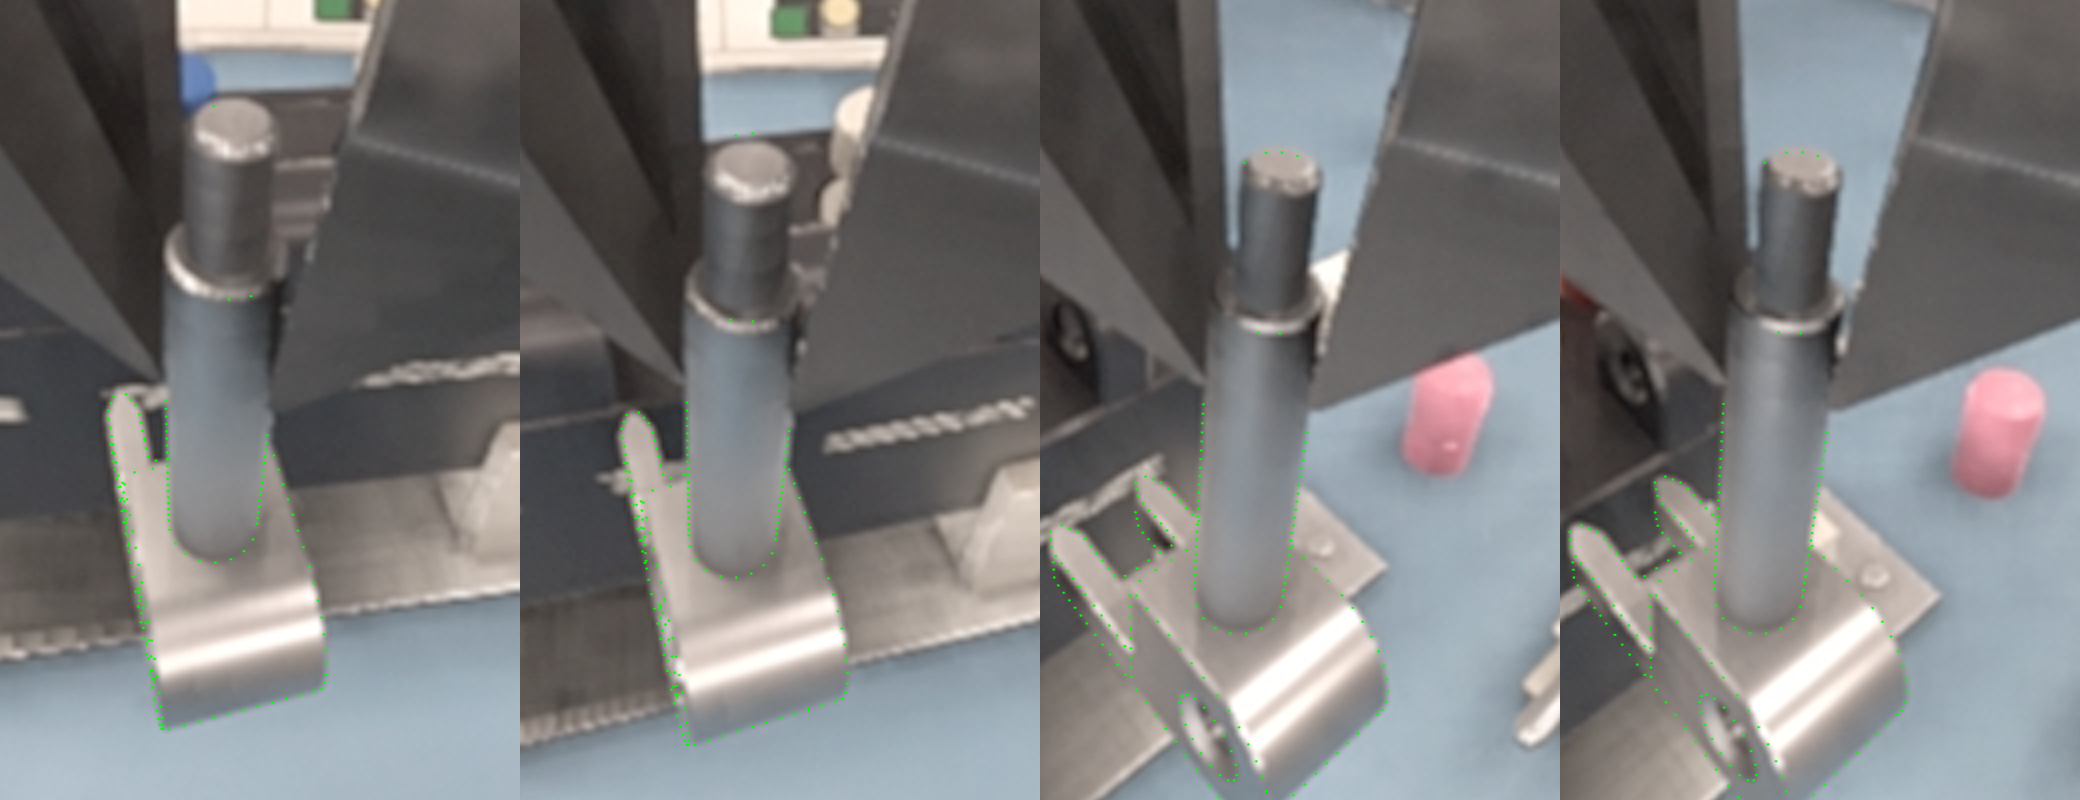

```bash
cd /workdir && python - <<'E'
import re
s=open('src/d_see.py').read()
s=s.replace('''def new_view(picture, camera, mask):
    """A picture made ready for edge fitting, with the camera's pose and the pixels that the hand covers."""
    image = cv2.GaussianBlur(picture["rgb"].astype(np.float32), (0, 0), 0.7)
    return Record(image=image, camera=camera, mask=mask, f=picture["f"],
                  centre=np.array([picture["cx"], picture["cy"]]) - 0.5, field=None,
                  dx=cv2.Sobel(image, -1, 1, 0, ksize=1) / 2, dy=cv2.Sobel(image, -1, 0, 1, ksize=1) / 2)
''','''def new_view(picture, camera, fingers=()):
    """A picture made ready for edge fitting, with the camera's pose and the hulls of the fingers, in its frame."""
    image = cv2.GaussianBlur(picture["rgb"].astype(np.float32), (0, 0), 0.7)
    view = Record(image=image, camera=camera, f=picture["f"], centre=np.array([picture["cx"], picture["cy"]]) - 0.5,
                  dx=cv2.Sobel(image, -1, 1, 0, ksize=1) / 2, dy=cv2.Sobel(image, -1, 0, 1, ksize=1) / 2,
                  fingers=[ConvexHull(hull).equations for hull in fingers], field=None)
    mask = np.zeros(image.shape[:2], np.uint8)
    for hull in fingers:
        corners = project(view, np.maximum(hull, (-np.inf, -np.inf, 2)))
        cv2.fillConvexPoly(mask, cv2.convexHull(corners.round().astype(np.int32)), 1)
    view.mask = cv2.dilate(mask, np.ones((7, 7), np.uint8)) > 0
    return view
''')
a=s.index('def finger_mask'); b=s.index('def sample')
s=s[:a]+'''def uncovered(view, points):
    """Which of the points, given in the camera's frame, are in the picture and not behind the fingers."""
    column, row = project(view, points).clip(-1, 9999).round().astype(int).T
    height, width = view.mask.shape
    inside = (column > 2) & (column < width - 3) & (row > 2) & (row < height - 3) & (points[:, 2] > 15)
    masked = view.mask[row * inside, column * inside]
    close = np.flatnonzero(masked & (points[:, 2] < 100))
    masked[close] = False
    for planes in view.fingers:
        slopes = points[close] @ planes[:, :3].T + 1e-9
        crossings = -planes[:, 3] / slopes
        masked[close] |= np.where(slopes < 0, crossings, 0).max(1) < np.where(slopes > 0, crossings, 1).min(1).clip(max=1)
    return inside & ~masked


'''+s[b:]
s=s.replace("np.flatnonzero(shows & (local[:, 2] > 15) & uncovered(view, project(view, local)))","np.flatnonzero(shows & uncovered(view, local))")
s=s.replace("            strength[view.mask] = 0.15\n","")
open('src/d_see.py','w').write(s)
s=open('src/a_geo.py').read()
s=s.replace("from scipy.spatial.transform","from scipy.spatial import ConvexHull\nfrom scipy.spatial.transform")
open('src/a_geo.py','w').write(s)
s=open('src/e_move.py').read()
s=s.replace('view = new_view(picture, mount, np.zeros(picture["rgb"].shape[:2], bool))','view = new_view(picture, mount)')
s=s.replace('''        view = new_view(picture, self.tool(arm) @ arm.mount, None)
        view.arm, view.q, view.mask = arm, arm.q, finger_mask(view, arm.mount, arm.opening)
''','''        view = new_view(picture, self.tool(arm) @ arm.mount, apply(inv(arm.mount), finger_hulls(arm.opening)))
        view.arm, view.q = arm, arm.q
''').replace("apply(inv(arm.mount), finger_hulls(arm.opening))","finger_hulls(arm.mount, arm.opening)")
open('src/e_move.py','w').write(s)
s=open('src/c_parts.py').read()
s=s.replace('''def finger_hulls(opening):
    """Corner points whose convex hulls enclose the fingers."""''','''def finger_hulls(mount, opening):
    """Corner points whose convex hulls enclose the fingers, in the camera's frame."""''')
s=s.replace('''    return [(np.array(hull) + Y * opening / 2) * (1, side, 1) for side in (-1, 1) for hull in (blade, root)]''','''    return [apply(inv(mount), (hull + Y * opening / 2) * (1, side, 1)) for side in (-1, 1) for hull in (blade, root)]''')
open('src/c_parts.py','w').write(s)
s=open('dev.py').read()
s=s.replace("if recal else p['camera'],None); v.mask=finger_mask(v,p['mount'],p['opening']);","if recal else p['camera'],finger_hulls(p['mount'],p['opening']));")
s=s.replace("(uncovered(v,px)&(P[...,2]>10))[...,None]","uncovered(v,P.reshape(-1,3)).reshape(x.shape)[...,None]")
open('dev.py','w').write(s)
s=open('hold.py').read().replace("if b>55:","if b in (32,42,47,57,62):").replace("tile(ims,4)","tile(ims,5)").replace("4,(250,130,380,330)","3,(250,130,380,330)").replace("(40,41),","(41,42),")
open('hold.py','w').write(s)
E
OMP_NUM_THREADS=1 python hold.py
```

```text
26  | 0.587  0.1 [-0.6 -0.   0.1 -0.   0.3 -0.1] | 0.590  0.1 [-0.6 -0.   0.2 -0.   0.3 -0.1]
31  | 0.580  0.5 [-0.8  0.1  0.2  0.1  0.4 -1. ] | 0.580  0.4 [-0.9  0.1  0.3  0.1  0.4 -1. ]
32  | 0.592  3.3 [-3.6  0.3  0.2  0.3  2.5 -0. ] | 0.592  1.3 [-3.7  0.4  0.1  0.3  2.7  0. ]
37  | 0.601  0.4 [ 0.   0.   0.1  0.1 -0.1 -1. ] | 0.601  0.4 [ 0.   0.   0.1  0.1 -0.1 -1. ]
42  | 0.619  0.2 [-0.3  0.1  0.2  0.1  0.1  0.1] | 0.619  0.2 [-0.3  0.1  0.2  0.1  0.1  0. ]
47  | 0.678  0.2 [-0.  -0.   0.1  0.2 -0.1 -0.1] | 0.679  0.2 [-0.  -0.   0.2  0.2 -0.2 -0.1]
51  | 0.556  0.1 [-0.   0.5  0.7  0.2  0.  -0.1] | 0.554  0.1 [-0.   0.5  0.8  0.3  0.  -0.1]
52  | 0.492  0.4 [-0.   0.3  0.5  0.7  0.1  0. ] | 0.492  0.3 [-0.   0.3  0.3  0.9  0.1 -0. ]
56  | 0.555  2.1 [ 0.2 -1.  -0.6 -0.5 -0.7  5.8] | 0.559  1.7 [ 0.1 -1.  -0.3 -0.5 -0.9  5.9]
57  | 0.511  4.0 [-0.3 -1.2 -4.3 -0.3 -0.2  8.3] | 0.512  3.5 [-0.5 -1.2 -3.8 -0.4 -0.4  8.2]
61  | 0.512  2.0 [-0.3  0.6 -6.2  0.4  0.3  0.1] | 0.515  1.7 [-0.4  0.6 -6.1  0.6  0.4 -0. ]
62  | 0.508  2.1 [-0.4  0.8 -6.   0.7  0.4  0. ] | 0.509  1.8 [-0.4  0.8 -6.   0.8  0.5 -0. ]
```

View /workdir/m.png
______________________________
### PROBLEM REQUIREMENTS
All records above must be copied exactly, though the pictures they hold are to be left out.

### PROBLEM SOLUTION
```bash
cd /workdir && python - <<'E'
import re
s=open('src/d_see.py').read()
s=s.replace('''def new_view(picture, camera, mask):
    """A picture made ready for edge fitting, with the camera's pose and the pixels that the hand covers."""
    image = cv2.GaussianBlur(picture["rgb"].astype(np.float32), (0, 0), 0.7)
    return Record(image=image, camera=camera, mask=mask, f=picture["f"],
                  centre=np.array([picture["cx"], picture["cy"]]) - 0.5, field=None,
                  dx=cv2.Sobel(image, -1, 1, 0, ksize=1) / 2, dy=cv2.Sobel(image, -1, 0, 1, ksize=1) / 2)
''','''def new_view(picture, camera, fingers=()):
    """A picture made ready for edge fitting, with the camera's pose and the hulls of the fingers, in its frame."""
    image = cv2.GaussianBlur(picture["rgb"].astype(np.float32), (0, 0), 0.7)
    view = Record(image=image, camera=camera, f=picture["f"], centre=np.array([picture["cx"], picture["cy"]]) - 0.5,
                  dx=cv2.Sobel(image, -1, 1, 0, ksize=1) / 2, dy=cv2.Sobel(image, -1, 0, 1, ksize=1) / 2,
                  fingers=[ConvexHull(hull).equations for hull in fingers], field=None)
    mask = np.zeros(image.shape[:2], np.uint8)
    for hull in fingers:
        corners = project(view, np.maximum(hull, (-np.inf, -np.inf, 2)))
        cv2.fillConvexPoly(mask, cv2.convexHull(corners.round().astype(np.int32)), 1)
    view.mask = cv2.dilate(mask, np.ones((7, 7), np.uint8)) > 0
    return view
''')
a=s.index('def finger_mask'); b=s.index('def sample')
s=s[:a]+'''def uncovered(view, points):
    """Which of the points, given in the camera's frame, are in the picture and not behind the fingers."""
    column, row = project(view, points).clip(-1, 9999).round().astype(int).T
    height, width = view.mask.shape
    inside = (column > 2) & (column < width - 3) & (row > 2) & (row < height - 3) & (points[:, 2] > 15)
    masked = view.mask[row * inside, column * inside]
    close = np.flatnonzero(masked & (points[:, 2] < 100))
    masked[close] = False
    for planes in view.fingers:
        slopes = points[close] @ planes[:, :3].T + 1e-9
        crossings = -planes[:, 3] / slopes
        masked[close] |= np.where(slopes < 0, crossings, 0).max(1) < np.where(slopes > 0, crossings, 1).min(1).clip(max=1)
    return inside & ~masked


'''+s[b:]
s=s.replace("np.flatnonzero(shows & (local[:, 2] > 15) & uncovered(view, project(view, local)))","np.flatnonzero(shows & uncovered(view, local))")
s=s.replace("            strength[view.mask] = 0.15\n","")
open('src/d_see.py','w').write(s)
s=open('src/a_geo.py').read()
s=s.replace("from scipy.spatial.transform","from scipy.spatial import ConvexHull\nfrom scipy.spatial.transform")
open('src/a_geo.py','w').write(s)
s=open('src/e_move.py').read()
s=s.replace('view = new_view(picture, mount, np.zeros(picture["rgb"].shape[:2], bool))','view = new_view(picture, mount)')
s=s.replace('''        view = new_view(picture, self.tool(arm) @ arm.mount, None)
        view.arm, view.q, view.mask = arm, arm.q, finger_mask(view, arm.mount, arm.opening)
''','''        view = new_view(picture, self.tool(arm) @ arm.mount, apply(inv(arm.mount), finger_hulls(arm.opening)))
        view.arm, view.q = arm, arm.q
''').replace("apply(inv(arm.mount), finger_hulls(arm.opening))","finger_hulls(arm.mount, arm.opening)")
open('src/e_move.py','w').write(s)
s=open('src/c_parts.py').read()
s=s.replace('''def finger_hulls(opening):
    """Corner points whose convex hulls enclose the fingers."""''','''def finger_hulls(mount, opening):
    """Corner points whose convex hulls enclose the fingers, in the camera's frame."""''')
s=s.replace('''    return [(np.array(hull) + Y * opening / 2) * (1, side, 1) for side in (-1, 1) for hull in (blade, root)]''','''    return [apply(inv(mount), (hull + Y * opening / 2) * (1, side, 1)) for side in (-1, 1) for hull in (blade, root)]''')
open('src/c_parts.py','w').write(s)
s=open('dev.py').read()
s=s.replace("if recal else p['camera'],None); v.mask=finger_mask(v,p['mount'],p['opening']);","if recal else p['camera'],finger_hulls(p['mount'],p['opening']));")
s=s.replace("(uncovered(v,px)&(P[...,2]>10))[...,None]","uncovered(v,P.reshape(-1,3)).reshape(x.shape)[...,None]")
open('dev.py','w').write(s)
s=open('hold.py').read().replace("if b>55:","if b in (32,42,47,57,62):").replace("tile(ims,4)","tile(ims,5)").replace("4,(250,130,380,330)","3,(250,130,380,330)").replace("(40,41),","(41,42),")
open('hold.py','w').write(s)
E
OMP_NUM_THREADS=1 python hold.py
```

```text
26  | 0.587  0.1 [-0.6 -0.   0.1 -0.   0.3 -0.1] | 0.590  0.1 [-0.6 -0.   0.2 -0.   0.3 -0.1]
31  | 0.580  0.5 [-0.8  0.1  0.2  0.1  0.4 -1. ] | 0.580  0.4 [-0.9  0.1  0.3  0.1  0.4 -1. ]
32  | 0.592  3.3 [-3.6  0.3  0.2  0.3  2.5 -0. ] | 0.592  1.3 [-3.7  0.4  0.1  0.3  2.7  0. ]
37  | 0.601  0.4 [ 0.   0.   0.1  0.1 -0.1 -1. ] | 0.601  0.4 [ 0.   0.   0.1  0.1 -0.1 -1. ]
42  | 0.619  0.2 [-0.3  0.1  0.2  0.1  0.1  0.1] | 0.619  0.2 [-0.3  0.1  0.2  0.1  0.1  0. ]
47  | 0.678  0.2 [-0.  -0.   0.1  0.2 -0.1 -0.1] | 0.679  0.2 [-0.  -0.   0.2  0.2 -0.2 -0.1]
51  | 0.556  0.1 [-0.   0.5  0.7  0.2  0.  -0.1] | 0.554  0.1 [-0.   0.5  0.8  0.3  0.  -0.1]
52  | 0.492  0.4 [-0.   0.3  0.5  0.7  0.1  0. ] | 0.492  0.3 [-0.   0.3  0.3  0.9  0.1 -0. ]
56  | 0.555  2.1 [ 0.2 -1.  -0.6 -0.5 -0.7  5.8] | 0.559  1.7 [ 0.1 -1.  -0.3 -0.5 -0.9  5.9]
57  | 0.511  4.0 [-0.3 -1.2 -4.3 -0.3 -0.2  8.3] | 0.512  3.5 [-0.5 -1.2 -3.8 -0.4 -0.4  8.2]
61  | 0.512  2.0 [-0.3  0.6 -6.2  0.4  0.3  0.1] | 0.515  1.7 [-0.4  0.6 -6.1  0.6  0.4 -0. ]
62  | 0.508  2.1 [-0.4  0.8 -6.   0.7  0.4  0. ] | 0.509  1.8 [-0.4  0.8 -6.   0.8  0.5 -0. ]
```

View /workdir/m.png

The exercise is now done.